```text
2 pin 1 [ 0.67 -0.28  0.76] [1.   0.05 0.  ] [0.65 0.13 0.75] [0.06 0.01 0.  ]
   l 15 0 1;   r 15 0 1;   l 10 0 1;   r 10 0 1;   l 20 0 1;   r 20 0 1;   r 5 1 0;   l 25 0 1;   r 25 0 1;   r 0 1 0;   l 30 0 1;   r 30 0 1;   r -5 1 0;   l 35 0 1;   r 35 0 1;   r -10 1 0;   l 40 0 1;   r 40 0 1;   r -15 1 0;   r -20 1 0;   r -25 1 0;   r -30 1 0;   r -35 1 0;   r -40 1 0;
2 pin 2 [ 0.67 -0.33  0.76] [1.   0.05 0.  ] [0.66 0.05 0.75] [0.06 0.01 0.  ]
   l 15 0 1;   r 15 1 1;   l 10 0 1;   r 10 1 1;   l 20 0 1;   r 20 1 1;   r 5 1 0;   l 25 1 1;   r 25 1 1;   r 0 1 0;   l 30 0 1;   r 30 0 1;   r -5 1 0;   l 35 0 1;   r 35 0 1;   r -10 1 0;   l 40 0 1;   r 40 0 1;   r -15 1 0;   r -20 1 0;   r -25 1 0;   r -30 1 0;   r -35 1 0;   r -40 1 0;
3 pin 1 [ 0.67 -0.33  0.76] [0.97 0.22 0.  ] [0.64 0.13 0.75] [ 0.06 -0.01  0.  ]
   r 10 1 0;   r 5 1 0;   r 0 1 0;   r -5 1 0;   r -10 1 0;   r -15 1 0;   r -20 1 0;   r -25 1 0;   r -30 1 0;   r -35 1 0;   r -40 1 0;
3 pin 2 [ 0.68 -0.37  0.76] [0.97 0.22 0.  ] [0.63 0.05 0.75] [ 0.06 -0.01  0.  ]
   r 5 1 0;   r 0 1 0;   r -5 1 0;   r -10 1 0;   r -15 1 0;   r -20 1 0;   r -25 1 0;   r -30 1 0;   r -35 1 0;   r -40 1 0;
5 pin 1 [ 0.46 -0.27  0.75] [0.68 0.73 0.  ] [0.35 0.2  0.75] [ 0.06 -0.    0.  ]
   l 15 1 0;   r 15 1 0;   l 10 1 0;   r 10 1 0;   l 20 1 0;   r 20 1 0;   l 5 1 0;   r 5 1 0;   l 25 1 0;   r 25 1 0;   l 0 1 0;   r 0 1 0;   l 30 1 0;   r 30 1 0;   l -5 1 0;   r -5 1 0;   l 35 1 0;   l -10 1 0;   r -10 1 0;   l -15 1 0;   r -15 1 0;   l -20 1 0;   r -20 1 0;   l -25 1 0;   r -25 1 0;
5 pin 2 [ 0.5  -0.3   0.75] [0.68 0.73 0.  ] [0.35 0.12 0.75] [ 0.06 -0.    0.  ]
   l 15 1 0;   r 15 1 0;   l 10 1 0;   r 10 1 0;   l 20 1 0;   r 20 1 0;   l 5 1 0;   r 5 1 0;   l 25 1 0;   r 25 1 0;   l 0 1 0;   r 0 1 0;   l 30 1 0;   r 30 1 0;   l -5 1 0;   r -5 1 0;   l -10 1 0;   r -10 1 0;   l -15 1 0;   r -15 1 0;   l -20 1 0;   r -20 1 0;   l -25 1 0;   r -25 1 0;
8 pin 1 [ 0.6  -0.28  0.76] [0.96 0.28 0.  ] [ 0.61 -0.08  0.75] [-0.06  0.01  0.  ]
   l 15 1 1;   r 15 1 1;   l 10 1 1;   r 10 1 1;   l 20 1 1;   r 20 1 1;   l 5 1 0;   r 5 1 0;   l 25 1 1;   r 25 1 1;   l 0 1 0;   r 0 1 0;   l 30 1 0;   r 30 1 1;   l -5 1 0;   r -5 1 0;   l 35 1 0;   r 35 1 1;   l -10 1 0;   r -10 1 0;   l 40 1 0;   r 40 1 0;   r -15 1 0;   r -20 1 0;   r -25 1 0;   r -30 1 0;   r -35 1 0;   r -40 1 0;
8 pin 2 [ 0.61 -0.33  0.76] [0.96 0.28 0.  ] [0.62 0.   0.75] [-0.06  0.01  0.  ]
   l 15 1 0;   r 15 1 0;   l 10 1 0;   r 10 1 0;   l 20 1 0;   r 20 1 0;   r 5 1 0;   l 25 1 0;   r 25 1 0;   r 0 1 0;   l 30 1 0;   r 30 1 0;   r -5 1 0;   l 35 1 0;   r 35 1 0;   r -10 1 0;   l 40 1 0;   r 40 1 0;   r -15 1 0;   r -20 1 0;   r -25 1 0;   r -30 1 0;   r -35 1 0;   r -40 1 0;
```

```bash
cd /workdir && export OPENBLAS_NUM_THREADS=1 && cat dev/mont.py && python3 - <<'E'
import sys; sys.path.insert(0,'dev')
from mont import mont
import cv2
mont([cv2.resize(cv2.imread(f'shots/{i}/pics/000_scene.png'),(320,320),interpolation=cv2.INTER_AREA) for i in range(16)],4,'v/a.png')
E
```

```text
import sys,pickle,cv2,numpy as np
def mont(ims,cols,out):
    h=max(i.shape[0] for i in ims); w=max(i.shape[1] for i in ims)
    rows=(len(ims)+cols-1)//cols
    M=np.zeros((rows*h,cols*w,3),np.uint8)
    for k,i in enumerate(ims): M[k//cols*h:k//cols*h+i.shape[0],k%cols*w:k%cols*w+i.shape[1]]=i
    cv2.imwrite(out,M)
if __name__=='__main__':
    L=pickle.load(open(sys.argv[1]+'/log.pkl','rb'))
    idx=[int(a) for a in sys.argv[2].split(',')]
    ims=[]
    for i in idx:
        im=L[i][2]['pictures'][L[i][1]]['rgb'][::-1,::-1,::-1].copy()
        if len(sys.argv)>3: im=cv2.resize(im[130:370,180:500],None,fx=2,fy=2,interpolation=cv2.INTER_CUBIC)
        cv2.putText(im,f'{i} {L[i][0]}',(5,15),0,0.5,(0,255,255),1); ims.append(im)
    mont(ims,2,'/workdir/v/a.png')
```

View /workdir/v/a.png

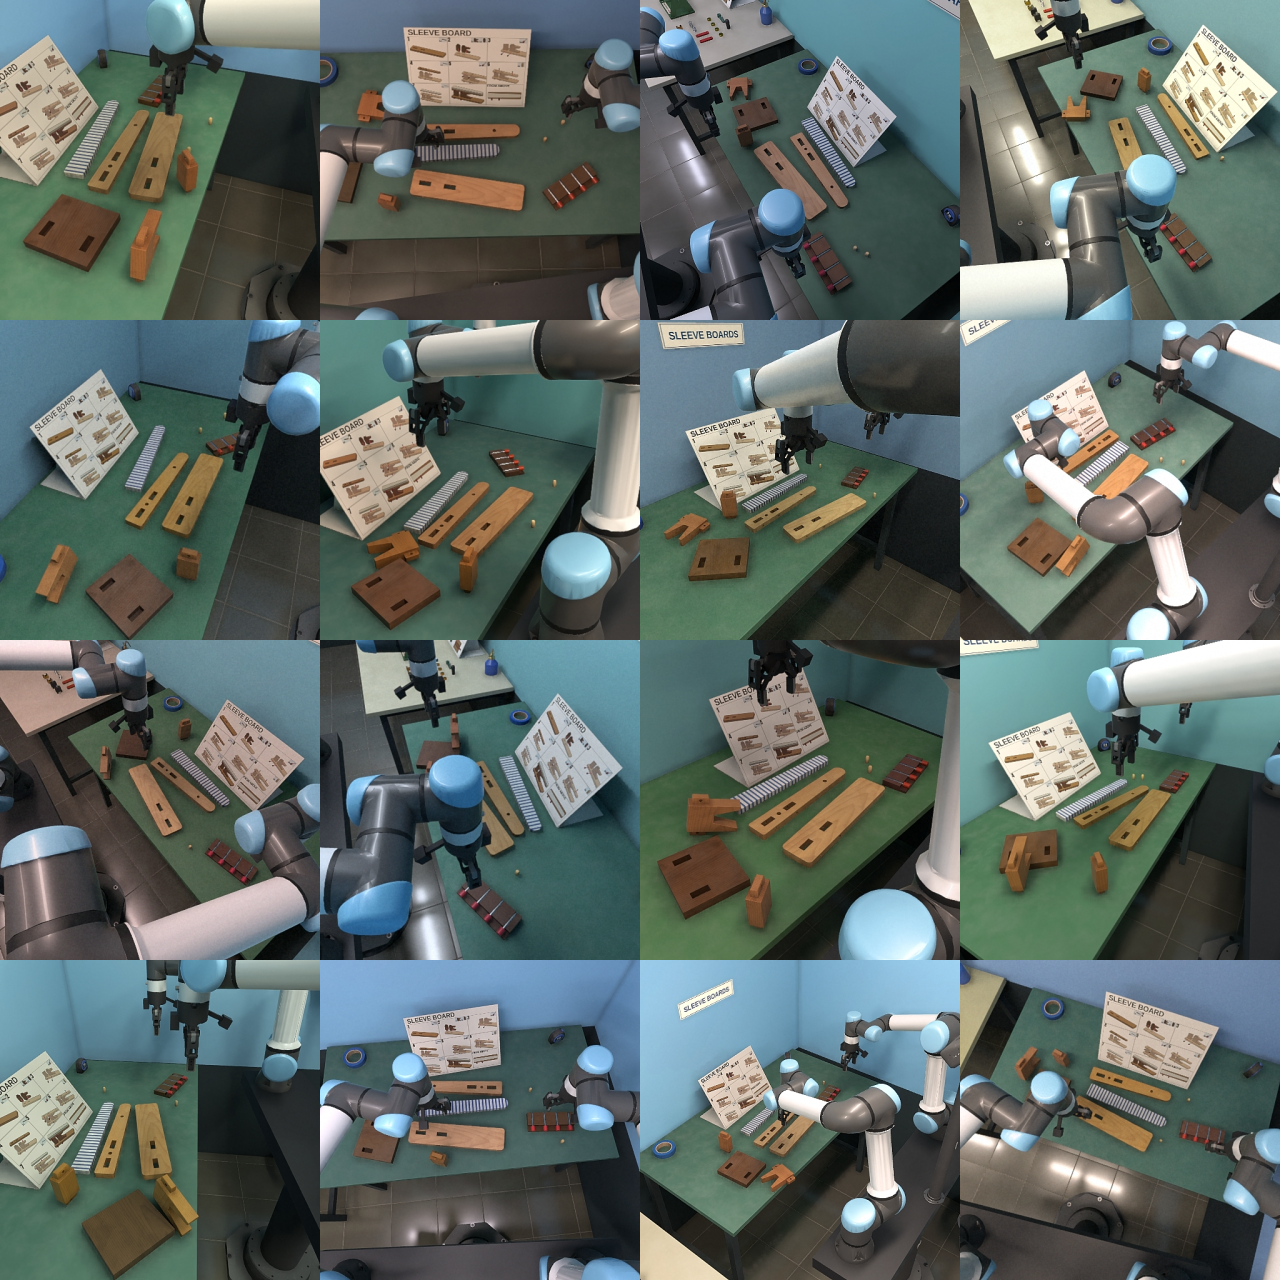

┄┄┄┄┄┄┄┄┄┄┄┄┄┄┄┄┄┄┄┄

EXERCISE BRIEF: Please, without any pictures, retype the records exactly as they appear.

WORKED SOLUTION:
```text
2 pin 1 [ 0.67 -0.28  0.76] [1.   0.05 0.  ] [0.65 0.13 0.75] [0.06 0.01 0.  ]
   l 15 0 1;   r 15 0 1;   l 10 0 1;   r 10 0 1;   l 20 0 1;   r 20 0 1;   r 5 1 0;   l 25 0 1;   r 25 0 1;   r 0 1 0;   l 30 0 1;   r 30 0 1;   r -5 1 0;   l 35 0 1;   r 35 0 1;   r -10 1 0;   l 40 0 1;   r 40 0 1;   r -15 1 0;   r -20 1 0;   r -25 1 0;   r -30 1 0;   r -35 1 0;   r -40 1 0;
2 pin 2 [ 0.67 -0.33  0.76] [1.   0.05 0.  ] [0.66 0.05 0.75] [0.06 0.01 0.  ]
   l 15 0 1;   r 15 1 1;   l 10 0 1;   r 10 1 1;   l 20 0 1;   r 20 1 1;   r 5 1 0;   l 25 1 1;   r 25 1 1;   r 0 1 0;   l 30 0 1;   r 30 0 1;   r -5 1 0;   l 35 0 1;   r 35 0 1;   r -10 1 0;   l 40 0 1;   r 40 0 1;   r -15 1 0;   r -20 1 0;   r -25 1 0;   r -30 1 0;   r -35 1 0;   r -40 1 0;
3 pin 1 [ 0.67 -0.33  0.76] [0.97 0.22 0.  ] [0.64 0.13 0.75] [ 0.06 -0.01  0.  ]
   r 10 1 0;   r 5 1 0;   r 0 1 0;   r -5 1 0;   r -10 1 0;   r -15 1 0;   r -20 1 0;   r -25 1 0;   r -30 1 0;   r -35 1 0;   r -40 1 0;
3 pin 2 [ 0.68 -0.37  0.76] [0.97 0.22 0.  ] [0.63 0.05 0.75] [ 0.06 -0.01  0.  ]
   r 5 1 0;   r 0 1 0;   r -5 1 0;   r -10 1 0;   r -15 1 0;   r -20 1 0;   r -25 1 0;   r -30 1 0;   r -35 1 0;   r -40 1 0;
5 pin 1 [ 0.46 -0.27  0.75] [0.68 0.73 0.  ] [0.35 0.2  0.75] [ 0.06 -0.    0.  ]
   l 15 1 0;   r 15 1 0;   l 10 1 0;   r 10 1 0;   l 20 1 0;   r 20 1 0;   l 5 1 0;   r 5 1 0;   l 25 1 0;   r 25 1 0;   l 0 1 0;   r 0 1 0;   l 30 1 0;   r 30 1 0;   l -5 1 0;   r -5 1 0;   l 35 1 0;   l -10 1 0;   r -10 1 0;   l -15 1 0;   r -15 1 0;   l -20 1 0;   r -20 1 0;   l -25 1 0;   r -25 1 0;
5 pin 2 [ 0.5  -0.3   0.75] [0.68 0.73 0.  ] [0.35 0.12 0.75] [ 0.06 -0.    0.  ]
   l 15 1 0;   r 15 1 0;   l 10 1 0;   r 10 1 0;   l 20 1 0;   r 20 1 0;   l 5 1 0;   r 5 1 0;   l 25 1 0;   r 25 1 0;   l 0 1 0;   r 0 1 0;   l 30 1 0;   r 30 1 0;   l -5 1 0;   r -5 1 0;   l -10 1 0;   r -10 1 0;   l -15 1 0;   r -15 1 0;   l -20 1 0;   r -20 1 0;   l -25 1 0;   r -25 1 0;
8 pin 1 [ 0.6  -0.28  0.76] [0.96 0.28 0.  ] [ 0.61 -0.08  0.75] [-0.06  0.01  0.  ]
   l 15 1 1;   r 15 1 1;   l 10 1 1;   r 10 1 1;   l 20 1 1;   r 20 1 1;   l 5 1 0;   r 5 1 0;   l 25 1 1;   r 25 1 1;   l 0 1 0;   r 0 1 0;   l 30 1 0;   r 30 1 1;   l -5 1 0;   r -5 1 0;   l 35 1 0;   r 35 1 1;   l -10 1 0;   r -10 1 0;   l 40 1 0;   r 40 1 0;   r -15 1 0;   r -20 1 0;   r -25 1 0;   r -30 1 0;   r -35 1 0;   r -40 1 0;
8 pin 2 [ 0.61 -0.33  0.76] [0.96 0.28 0.  ] [0.62 0.   0.75] [-0.06  0.01  0.  ]
   l 15 1 0;   r 15 1 0;   l 10 1 0;   r 10 1 0;   l 20 1 0;   r 20 1 0;   r 5 1 0;   l 25 1 0;   r 25 1 0;   r 0 1 0;   l 30 1 0;   r 30 1 0;   r -5 1 0;   l 35 1 0;   r 35 1 0;   r -10 1 0;   l 40 1 0;   r 40 1 0;   r -15 1 0;   r -20 1 0;   r -25 1 0;   r -30 1 0;   r -35 1 0;   r -40 1 0;
```

```bash
cd /workdir && export OPENBLAS_NUM_THREADS=1 && cat dev/mont.py && python3 - <<'E'
import sys; sys.path.insert(0,'dev')
from mont import mont
import cv2
mont([cv2.resize(cv2.imread(f'shots/{i}/pics/000_scene.png'),(320,320),interpolation=cv2.INTER_AREA) for i in range(16)],4,'v/a.png')
E
```

```text
import sys,pickle,cv2,numpy as np
def mont(ims,cols,out):
    h=max(i.shape[0] for i in ims); w=max(i.shape[1] for i in ims)
    rows=(len(ims)+cols-1)//cols
    M=np.zeros((rows*h,cols*w,3),np.uint8)
    for k,i in enumerate(ims): M[k//cols*h:k//cols*h+i.shape[0],k%cols*w:k%cols*w+i.shape[1]]=i
    cv2.imwrite(out,M)
if __name__=='__main__':
    L=pickle.load(open(sys.argv[1]+'/log.pkl','rb'))
    idx=[int(a) for a in sys.argv[2].split(',')]
    ims=[]
    for i in idx:
        im=L[i][2]['pictures'][L[i][1]]['rgb'][::-1,::-1,::-1].copy()
        if len(sys.argv)>3: im=cv2.resize(im[130:370,180:500],None,fx=2,fy=2,interpolation=cv2.INTER_CUBIC)
        cv2.putText(im,f'{i} {L[i][0]}',(5,15),0,0.5,(0,255,255),1); ims.append(im)
    mont(ims,2,'/workdir/v/a.png')
```

View /workdir/v/a.png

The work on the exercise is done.